Widely known criteria for the various forms of psychopathology appear in the American Psychiatric Association's Diagnostic and Statistical Manual for Mental Disorders, Fourth Edition, Text Revision (DSM-IV-TR) and the World Health Organization's International Classification of Diseases, Clinical Modification (ICD-10-CM). The assessment of psychopathology may at first appear to involve a rather straightforward appraisal of the relative “fit” of these criteria to the particular history and behavioral repertoire of the individual being assessed. This view suggests that appraisal involves little more than decisions about whether one or more sets of these criteria are represented in the information gathered about an individual. If so, the diagnosis (i.e., form of psychopathology) associated with those criteria is assigned to represent the individual's psychological problem(s).

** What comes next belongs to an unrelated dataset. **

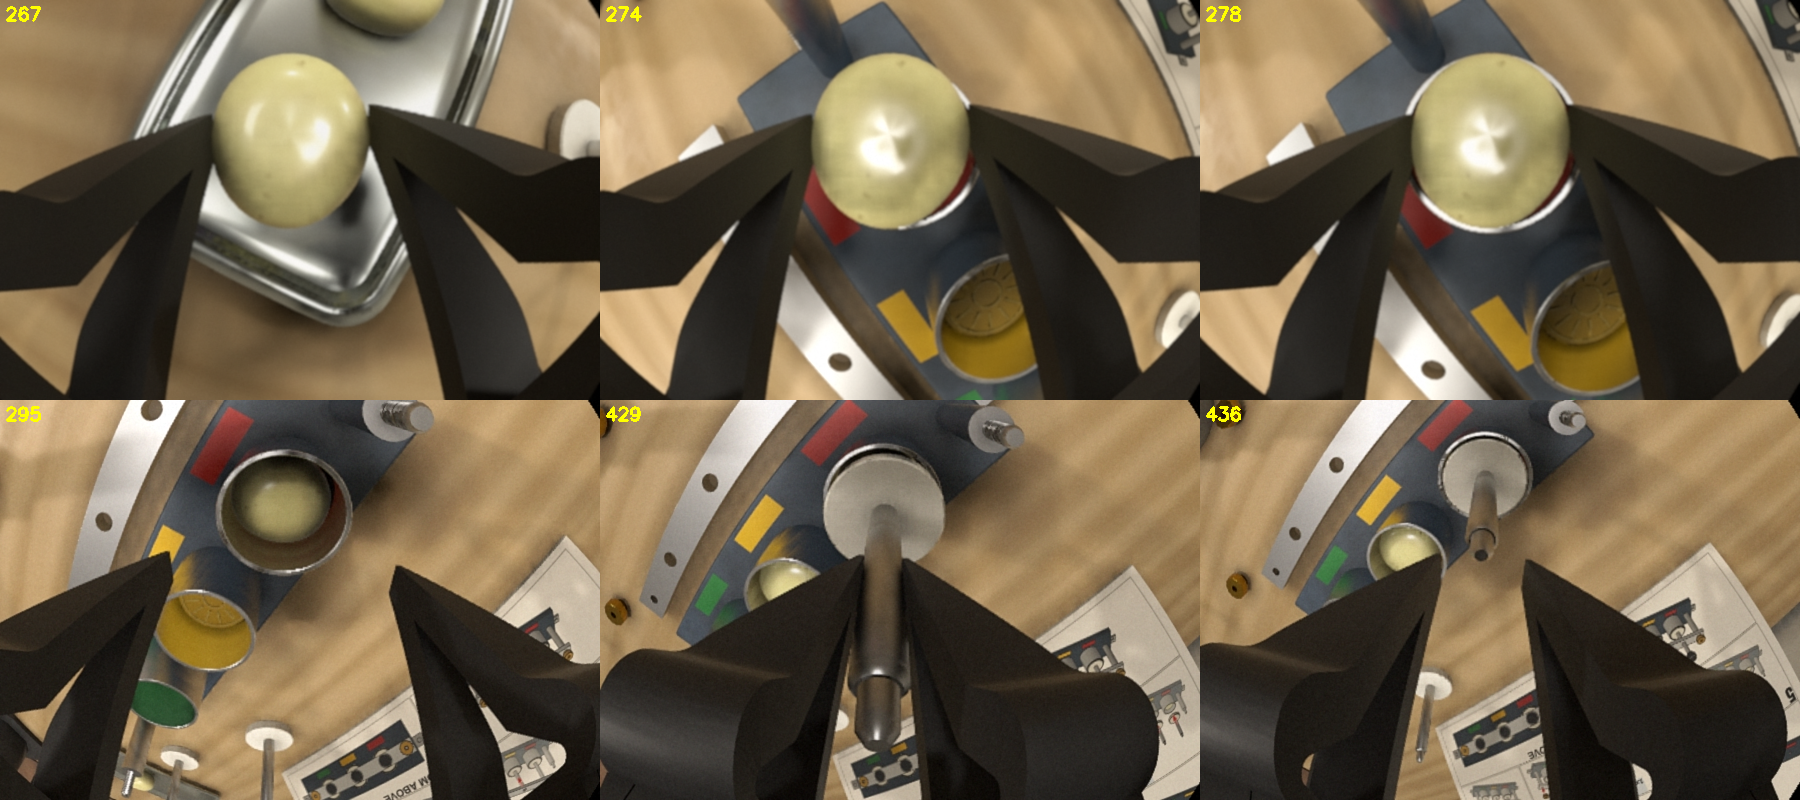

However, the reality is more complicated than the above suggests. Before psychologists can assess the fit of any set of criteria to an individual, they must make a number of decisions regarding the assessment process itself. These include an evaluation of their ability to accurately judge the presence or absence, quality, and quantity of the criteria. In other words, psychologists must evaluate the reliability, validity, and usefulness of the information to be used in assessing the criteria and the context in which the information will be used before the information is accepted for use. Additionally, the perspective taken, for instance, whether the focus is on direct behavioral examples or inferred (i.e., not directly observable) processes, must be taken into account. The ideas and biases of the assessor must be carefully considered. Finally, the information, be it a diagnosis or behavioral description, must be accurately conveyed to the appropriate referring source to actually aid the person being assessed. This has led to the development of a wide range of assessment tools that include unstructured and structured interviews, self-report inventories, measures of cognition, projective techniques, behavioral descriptors, and many more.

The Clinical Interview

Unstructured Interviews

The interview is one of the most basic components of all forms of psychological assessment, including the assessment of psychopathology. Interview formats vary across a continuum from unstructured to highly structured. The unstructured interview is what people most often think about when describing the interview process, though unstructured is probably a misnomer. It is essentially a data-gathering process in which information is most often collected face-to-face with a client through an interactive series of questions and answers that can vary greatly from client to client. Typically, questioning follows a format beginning with open-ended questions that can provide information about the content provided, but also about the process the client uses to respond. Questions gradually become more and more close ended during the interview to help fill in needed specific information about the client. The unstructured interview is also used to obtain information from other sources, such as family members or others who can comment on the client's actions.